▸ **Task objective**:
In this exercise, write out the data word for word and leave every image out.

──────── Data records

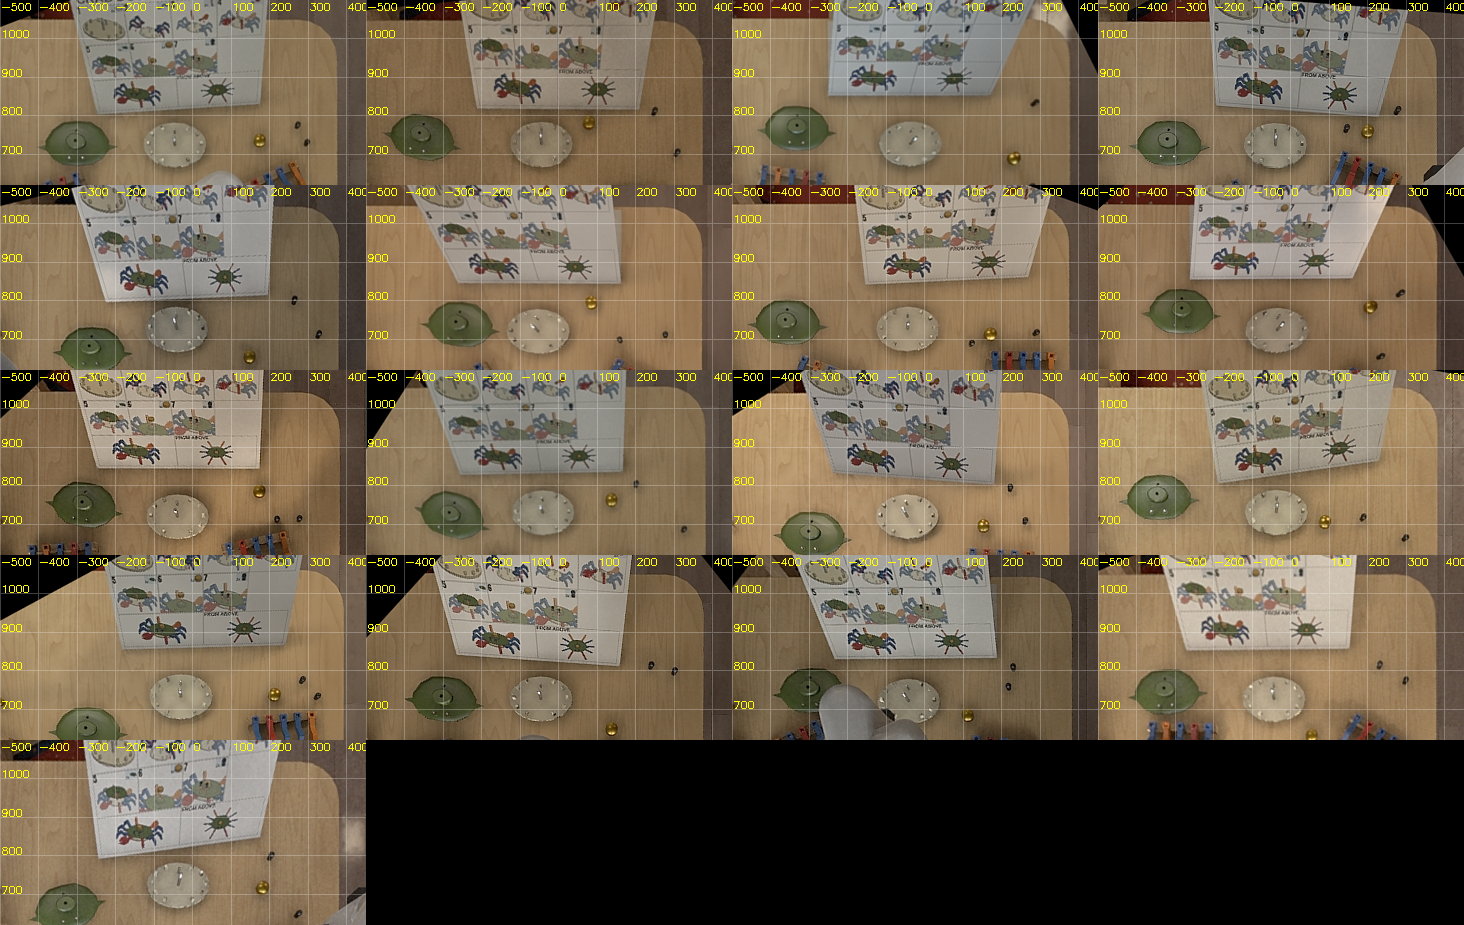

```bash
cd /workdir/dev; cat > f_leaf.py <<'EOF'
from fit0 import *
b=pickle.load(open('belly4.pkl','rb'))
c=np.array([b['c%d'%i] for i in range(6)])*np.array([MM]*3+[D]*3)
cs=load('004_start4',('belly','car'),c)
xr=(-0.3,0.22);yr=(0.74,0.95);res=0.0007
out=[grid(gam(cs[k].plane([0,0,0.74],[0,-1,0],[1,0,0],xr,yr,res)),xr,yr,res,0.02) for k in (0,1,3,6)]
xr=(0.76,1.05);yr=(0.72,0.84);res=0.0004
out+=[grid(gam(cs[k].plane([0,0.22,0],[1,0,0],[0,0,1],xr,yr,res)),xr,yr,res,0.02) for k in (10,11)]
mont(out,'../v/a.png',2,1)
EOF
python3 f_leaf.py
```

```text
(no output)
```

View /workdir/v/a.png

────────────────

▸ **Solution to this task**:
```bash
cd /workdir/dev; cat > f_leaf.py <<'EOF'
from fit0 import *
b=pickle.load(open('belly4.pkl','rb'))
c=np.array([b['c%d'%i] for i in range(6)])*np.array([MM]*3+[D]*3)
cs=load('004_start4',('belly','car'),c)
xr=(-0.3,0.22);yr=(0.74,0.95);res=0.0007
out=[grid(gam(cs[k].plane([0,0,0.74],[0,-1,0],[1,0,0],xr,yr,res)),xr,yr,res,0.02) for k in (0,1,3,6)]
xr=(0.76,1.05);yr=(0.72,0.84);res=0.0004
out+=[grid(gam(cs[k].plane([0,0.22,0],[1,0,0],[0,0,1],xr,yr,res)),xr,yr,res,0.02) for k in (10,11)]
mont(out,'../v/a.png',2,1)
EOF
python3 f_leaf.py
```

```text
(no output)
```

View /workdir/v/a.png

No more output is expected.